職員室前の廊下から
社会科準備室を出て職員室へと向かう。抜き打ちテストの内容を考えながら階段を下り、角を曲がると、職員室前の廊下で一人、ぽつんと窓から外を眺めている生徒に気が付いた。俺が授業を受け持っている進藤美咲だ。
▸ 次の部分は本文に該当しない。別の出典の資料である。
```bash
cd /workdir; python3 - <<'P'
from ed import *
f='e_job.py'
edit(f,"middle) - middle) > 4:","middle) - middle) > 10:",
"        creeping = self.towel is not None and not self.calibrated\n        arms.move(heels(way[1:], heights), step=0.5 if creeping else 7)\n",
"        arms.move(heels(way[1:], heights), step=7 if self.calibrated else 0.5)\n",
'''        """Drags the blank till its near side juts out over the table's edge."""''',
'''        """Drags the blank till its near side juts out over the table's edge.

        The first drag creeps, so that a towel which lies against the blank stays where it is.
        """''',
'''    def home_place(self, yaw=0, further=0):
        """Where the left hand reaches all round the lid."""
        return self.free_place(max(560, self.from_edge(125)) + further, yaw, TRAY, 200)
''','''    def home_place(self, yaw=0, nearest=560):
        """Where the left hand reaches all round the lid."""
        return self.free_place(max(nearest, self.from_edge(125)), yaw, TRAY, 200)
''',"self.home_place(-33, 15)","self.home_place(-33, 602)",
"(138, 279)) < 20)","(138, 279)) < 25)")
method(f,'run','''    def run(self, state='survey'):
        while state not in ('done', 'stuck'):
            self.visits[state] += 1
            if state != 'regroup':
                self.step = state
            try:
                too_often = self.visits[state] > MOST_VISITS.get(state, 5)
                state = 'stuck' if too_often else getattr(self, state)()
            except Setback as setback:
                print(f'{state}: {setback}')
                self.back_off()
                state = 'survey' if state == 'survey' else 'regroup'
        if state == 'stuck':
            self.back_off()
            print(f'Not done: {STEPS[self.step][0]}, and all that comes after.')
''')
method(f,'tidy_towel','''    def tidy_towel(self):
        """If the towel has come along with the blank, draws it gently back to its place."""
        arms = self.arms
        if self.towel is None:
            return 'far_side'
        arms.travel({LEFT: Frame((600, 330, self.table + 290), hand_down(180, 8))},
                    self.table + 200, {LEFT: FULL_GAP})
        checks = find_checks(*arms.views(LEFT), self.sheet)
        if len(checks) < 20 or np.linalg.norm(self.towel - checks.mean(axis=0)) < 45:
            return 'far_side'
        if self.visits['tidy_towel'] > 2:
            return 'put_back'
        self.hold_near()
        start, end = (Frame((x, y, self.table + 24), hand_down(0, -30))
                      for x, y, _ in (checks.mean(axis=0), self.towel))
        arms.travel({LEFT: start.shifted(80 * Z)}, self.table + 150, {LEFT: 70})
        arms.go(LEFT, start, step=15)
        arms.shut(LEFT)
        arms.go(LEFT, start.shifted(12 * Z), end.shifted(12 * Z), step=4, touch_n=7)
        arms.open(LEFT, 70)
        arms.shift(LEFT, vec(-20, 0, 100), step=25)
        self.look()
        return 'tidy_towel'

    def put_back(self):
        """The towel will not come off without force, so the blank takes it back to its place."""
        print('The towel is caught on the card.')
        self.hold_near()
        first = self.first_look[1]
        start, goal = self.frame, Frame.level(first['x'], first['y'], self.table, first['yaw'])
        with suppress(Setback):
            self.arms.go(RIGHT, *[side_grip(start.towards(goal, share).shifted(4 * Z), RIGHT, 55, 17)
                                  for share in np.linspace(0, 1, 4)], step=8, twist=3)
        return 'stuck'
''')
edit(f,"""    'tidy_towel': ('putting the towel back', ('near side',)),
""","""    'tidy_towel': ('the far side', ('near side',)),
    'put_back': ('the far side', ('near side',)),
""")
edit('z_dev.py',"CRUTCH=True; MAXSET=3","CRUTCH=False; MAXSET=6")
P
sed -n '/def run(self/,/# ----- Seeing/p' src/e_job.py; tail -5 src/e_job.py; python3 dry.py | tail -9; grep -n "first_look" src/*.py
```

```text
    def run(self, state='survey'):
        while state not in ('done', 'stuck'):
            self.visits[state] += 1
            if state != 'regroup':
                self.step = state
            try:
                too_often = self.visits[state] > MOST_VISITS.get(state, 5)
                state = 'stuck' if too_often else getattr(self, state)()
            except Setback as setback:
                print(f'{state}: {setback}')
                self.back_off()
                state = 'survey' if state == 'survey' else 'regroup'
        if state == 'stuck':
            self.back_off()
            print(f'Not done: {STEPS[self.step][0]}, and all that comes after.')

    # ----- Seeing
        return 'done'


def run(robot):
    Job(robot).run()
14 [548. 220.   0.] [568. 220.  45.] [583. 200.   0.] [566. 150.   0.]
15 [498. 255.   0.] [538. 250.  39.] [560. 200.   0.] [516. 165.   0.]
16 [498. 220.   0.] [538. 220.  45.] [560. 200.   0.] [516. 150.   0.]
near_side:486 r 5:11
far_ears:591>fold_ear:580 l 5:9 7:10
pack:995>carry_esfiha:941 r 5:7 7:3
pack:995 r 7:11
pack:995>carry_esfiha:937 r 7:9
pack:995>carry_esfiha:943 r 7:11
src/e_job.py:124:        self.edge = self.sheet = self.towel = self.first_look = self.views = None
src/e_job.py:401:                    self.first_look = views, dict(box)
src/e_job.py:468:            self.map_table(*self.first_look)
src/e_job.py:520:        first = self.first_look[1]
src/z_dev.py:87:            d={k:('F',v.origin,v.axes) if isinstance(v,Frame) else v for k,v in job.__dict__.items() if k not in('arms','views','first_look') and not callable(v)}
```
その視線の先を辿る。吸い込まれるように正門を通り抜け、下校していく生徒達。
進藤に近付き、どうしたんだ? と声を掛けた。
あれ、と彼女が指差す先には、男子生徒と女子生徒が手を繋いで正門へ歩いていく姿。進藤と同じ学年の、山崎和真と三谷晴香だ。二人とも成績が良く、教師達から目をかけられている生徒だった。
「……あの二人、付き合ってたのか」
頭に浮かんだことを何気なく呟いた。隣で進藤がそうだよ、と応じる。
「いいなぁ、と思って」
彼女の顔には淡い笑みが浮かんでいる。
「いいって?」
恋人がいることが? それとも、付き合っている相手が山崎だということが?
「はるちゃんも和君も、明るいし、優しいし、頭も良いし。理想のカップルだなぁと思って」
ふーん、と適当に相槌を打つ。
「お前ら、仲良かったか?」
「小学校から同じなんです。クラスが一緒になったことも何回もあるし」
進藤の瞳はキラキラと輝いている。水面に太陽の光が反射するように。
「あの二人、皆に好かれてるんです。嫌いっていう人は見たことない。そういう人同士が付き合ってるって、すごくいいなぁ」
俺は再び正門前に視線を移した。二人は親しげに何かを話しながら、柔らかい笑顔を浮かべ、ゆっくりと正門を通り過ぎていく。初夏の爽やかな風が木々を揺らした。
進藤と同じように、俺も中学生の時、窓から恋人達を見送ったことがあった。
部活で頼りになるカッコいい先輩と、一方的に恋焦がれていた優しくて可愛い先輩。
その時の俺は、嫉妬と、失望と、羨ましさと、切なさしか持ち合わせてはいなかったけれど。
だからなのか、彼女の顔に浮かぶ表情は俺にはとても眩しく見える。
「はるちゃんは和君と付き合えていいねって言われて。和君ははるちゃんと付き合えていいねって言われてるんです。私もああいう風に、皆にいいねって思われるようなカップルになりたいなぁ」
穏やかな充足感に満ち溢れた笑顔。彼女の温かく爽やかな喜びと憧れは、俺の胸にも伝わって、心の底が仄かに熱を帯びる。
「誰か好きなヤツいるのか?」
いないよー、とクスクス笑いながら、それでも目が離せないのか、進藤は二人の後姿を見つめたまま。
「そんな人がいたら、わざわざこんなところで、はるちゃんと和君見てないですよ」
それもそうか、と独り言のようにこぼす。俺達の脇を礼をしながら通り過ぎていく生徒に、片手を上げて答えた。
「お前なら、良い人見つかると思うけどなぁ」
「えー? ホントですかー?」
「ホントホント」
優しく温もりのある気持ちで友人達をそっと見つめている進藤。そんな彼女が誰にも好かれないなんてことはあるはずがない。
「お前の良いところを見てくれている人は、必ずいるよ」
そう言って、頭を軽くポンポンと撫でてやると、進藤は照れ臭そうにはにかんだ。
「職員室に何か用事だったか?」
「あ、いえ。学級日誌を返しに来ただけです」
「そうか。じゃあ、気をつけて帰れよ」
はーい、と朗らかに返事をして、先生さようなら、と彼女はにっこり笑った。
さようなら、と同じように笑顔で返し、俺の後ろへと遠ざかっていく姿をしばらく眺めた。
踵を返し、職員室へ入ろうとして、視界の端に人影が映る。進藤と同じクラスの横山誠也だった。彼女の陰に隠れて見えなかったらしい。
横山は職員室の先にある曲がり角から半分だけ体を出して、進藤の後姿を目で追いかけている。俺と目が合うと、顔を赤く染めてバツが悪そうに振り返り、曲がり角に隠れてしまった。パタパタと走り去る足音が聞こえる。
俺はその様子をぽかんと眺め、ほら、やっぱりいるじゃないか、と口元を綻ばせた。
「放課後の学校」というシチュエーションで作品を作るという企画で創作いたしました。